Saturday, March 01, 2003


THE WILD NEIGHBORHOOD


One of the many fine things about Japan is the way in which sansai (lit: mountain vegetables) are an integral part of just about everyone's diet. Even in the cities, where the hunger for the "natural" is growing apace, some sansai are showing up in the supermarkets, though those are usually grown on farms, not wild. Wild is inimical to business. Apart from being free (actually, at the price of nice walks through nice places) and affording good exercise in the harvesting, sansai are organic, low-calorie and seasonal: the ideal food.

This time of year whenever I'm out on one of my meanderambles I find that my eyes are already automatically scanning the damp spring earth for early signs of the first sansai to show its face after winter: the piquant fukinoto (butterbur buds). I tasted a miso-pickled version (fukimiso) this winter that was just dynamite, and want to try to make some from the emergent hordes of fukinoto we find around here every year. (If you want the recipe, email me.)

These wild meadows are the perfect place for gathering fukinoto when it first peeps its pale jade-encased chick-yellow blossoms above the dull brown ground of winter's natural compost, and once you've spotted one fukinoto surprise you right away begin to spot the others emerging beneath the tangled carpet of last year's wildflower stems as your hunter's eye catches on, and soon you're heading home with a bagful of fragrant buds.

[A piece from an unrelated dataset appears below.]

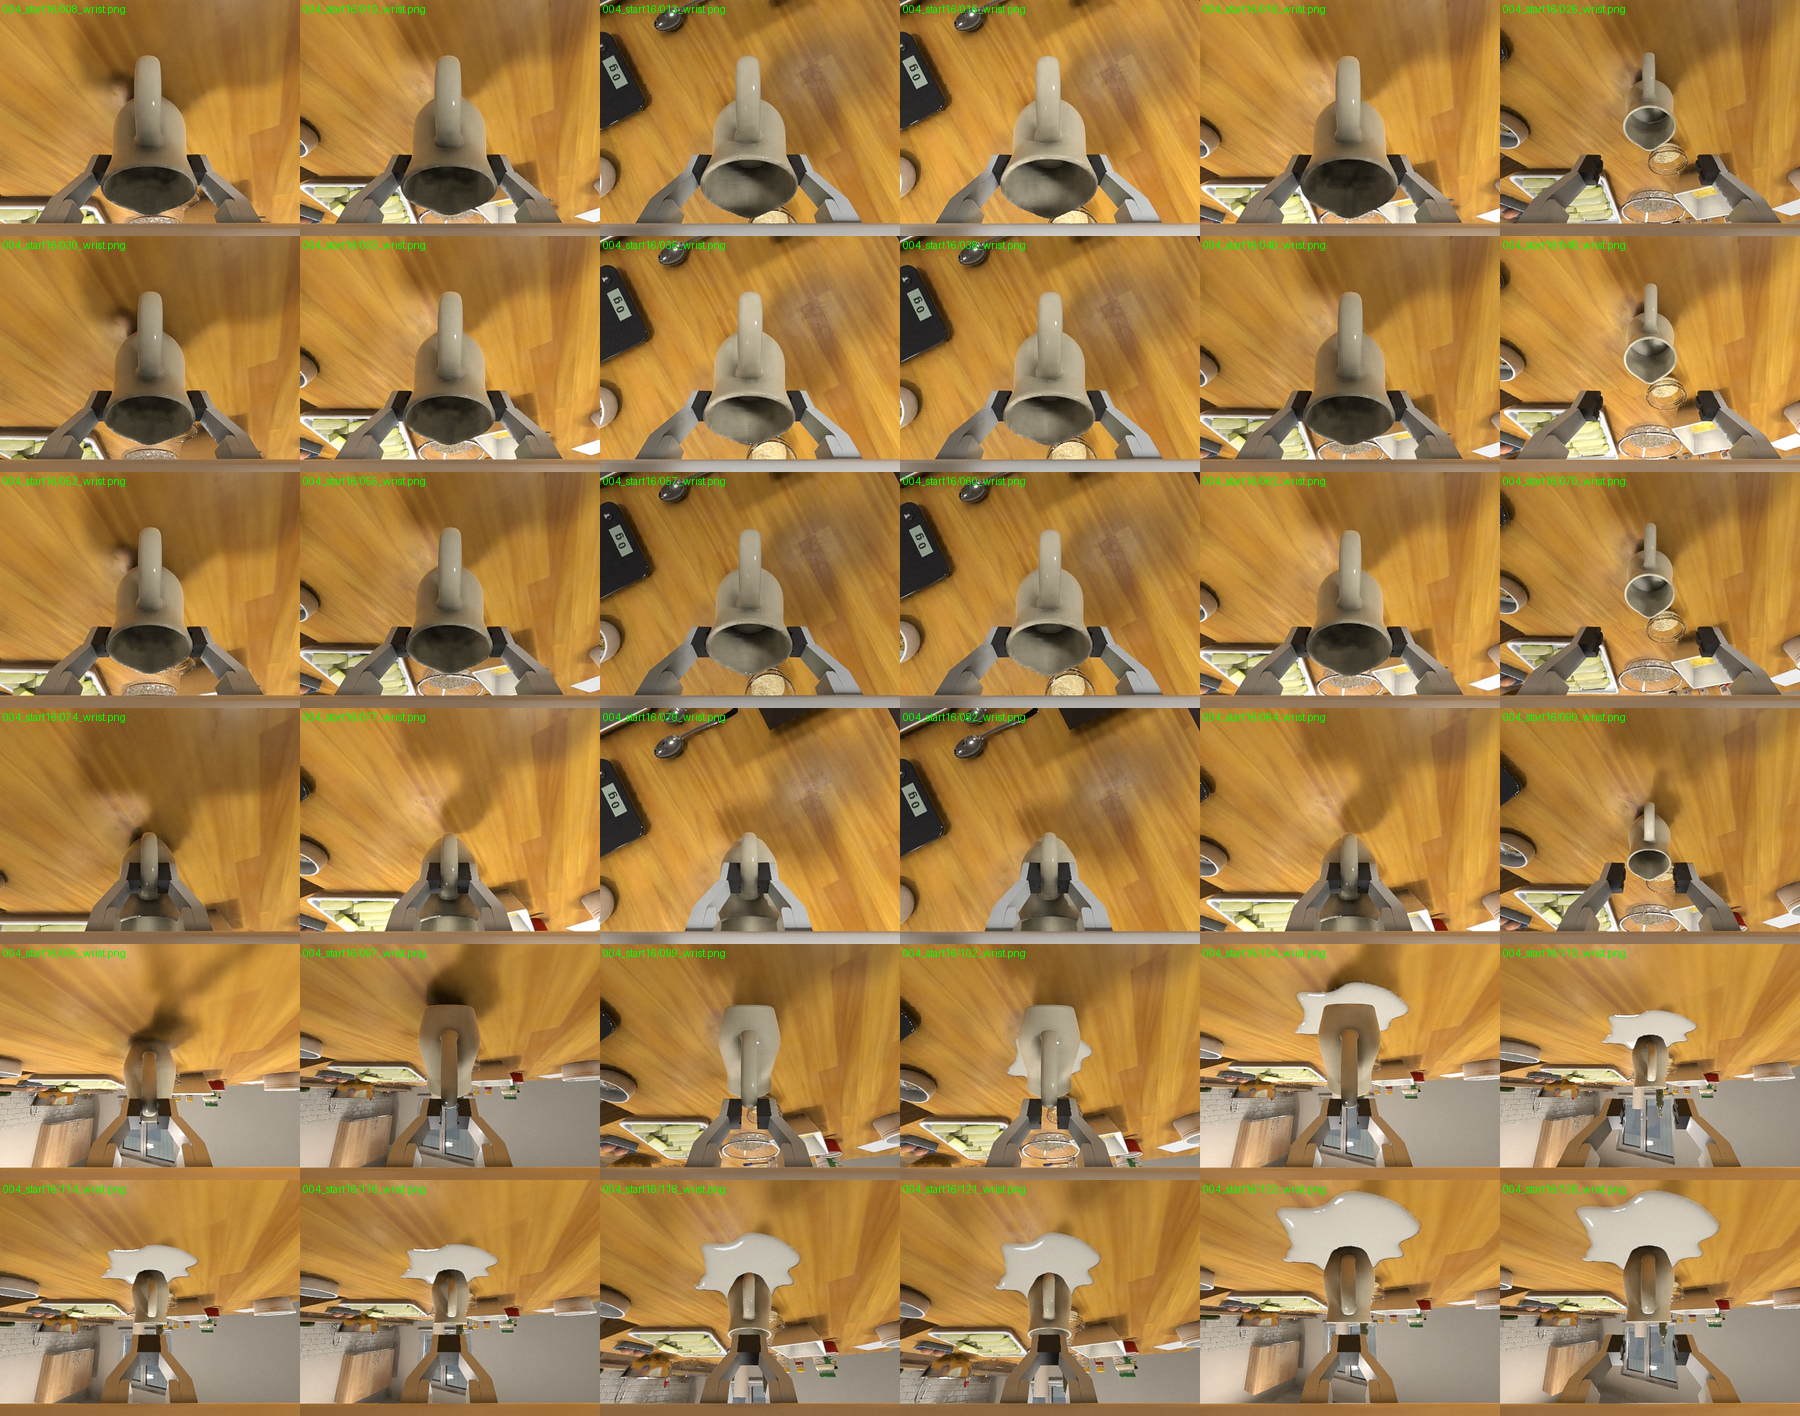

Then later comes fuki itself, the fan-like leaves of the same plant, whose stems make a crispy pickle. And not long after, into the new warmth comes taranome, the emperor of sansai, my eyes pick out the tall, thin, brown, viciously thorned stems (having seen what monkeys can do to trees with delicious leaves, I understand thorns much better) poking up here and there; my eyes also note how far along the bud development is. Timing is essential in sansai, and by that I mean getting there first, for soon the twos and threes and larger groups of folks from near and far will be coming here in the spring ritual of wandering around the mountains with baskets, harvesting nature's excellent produce.

We have special places where we pick our fukinoto and taranome and the many other varieties of sansai there are; such 'secret' places become kind of family heirlooms out in the country, like the best places to find matsutake (pine mushrooms). But of course it's best to live right in the wild neighborhood, as we do. I just got back from a fukinoto meanderamble this rainy morning, but it's too early yet. I'll put up some photos when it's time.